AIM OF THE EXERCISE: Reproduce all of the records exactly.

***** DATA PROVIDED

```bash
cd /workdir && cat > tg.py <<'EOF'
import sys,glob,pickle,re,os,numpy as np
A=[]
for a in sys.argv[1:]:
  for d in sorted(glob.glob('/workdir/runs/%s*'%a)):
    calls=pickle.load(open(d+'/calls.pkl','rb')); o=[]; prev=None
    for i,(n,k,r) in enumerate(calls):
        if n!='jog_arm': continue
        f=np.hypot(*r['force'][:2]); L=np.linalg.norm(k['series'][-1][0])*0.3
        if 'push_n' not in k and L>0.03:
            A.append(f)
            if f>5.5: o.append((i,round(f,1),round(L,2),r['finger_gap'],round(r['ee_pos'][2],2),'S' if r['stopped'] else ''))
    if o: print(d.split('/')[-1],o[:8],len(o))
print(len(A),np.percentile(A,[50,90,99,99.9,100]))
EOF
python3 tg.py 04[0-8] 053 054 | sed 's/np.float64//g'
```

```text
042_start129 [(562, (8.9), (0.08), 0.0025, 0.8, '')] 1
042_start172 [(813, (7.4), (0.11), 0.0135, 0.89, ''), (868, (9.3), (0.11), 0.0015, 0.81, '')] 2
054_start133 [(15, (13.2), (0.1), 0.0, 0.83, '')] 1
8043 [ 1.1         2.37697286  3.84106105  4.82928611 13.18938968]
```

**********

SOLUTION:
```bash
cd /workdir && cat > tg.py <<'EOF'
import sys,glob,pickle,re,os,numpy as np
A=[]
for a in sys.argv[1:]:
  for d in sorted(glob.glob('/workdir/runs/%s*'%a)):
    calls=pickle.load(open(d+'/calls.pkl','rb')); o=[]; prev=None
    for i,(n,k,r) in enumerate(calls):
        if n!='jog_arm': continue
        f=np.hypot(*r['force'][:2]); L=np.linalg.norm(k['series'][-1][0])*0.3
        if 'push_n' not in k and L>0.03:
            A.append(f)
            if f>5.5: o.append((i,round(f,1),round(L,2),r['finger_gap'],round(r['ee_pos'][2],2),'S' if r['stopped'] else ''))
    if o: print(d.split('/')[-1],o[:8],len(o))
print(len(A),np.percentile(A,[50,90,99,99.9,100]))
EOF
python3 tg.py 04[0-8] 053 054 | sed 's/np.float64//g'
```

```text
042_start129 [(562, (8.9), (0.08), 0.0025, 0.8, '')] 1
042_start172 [(813, (7.4), (0.11), 0.0135, 0.89, ''), (868, (9.3), (0.11), 0.0015, 0.81, '')] 2
054_start133 [(15, (13.2), (0.1), 0.0, 0.83, '')] 1
8043 [ 1.1         2.37697286  3.84106105  4.82928611 13.18938968]
```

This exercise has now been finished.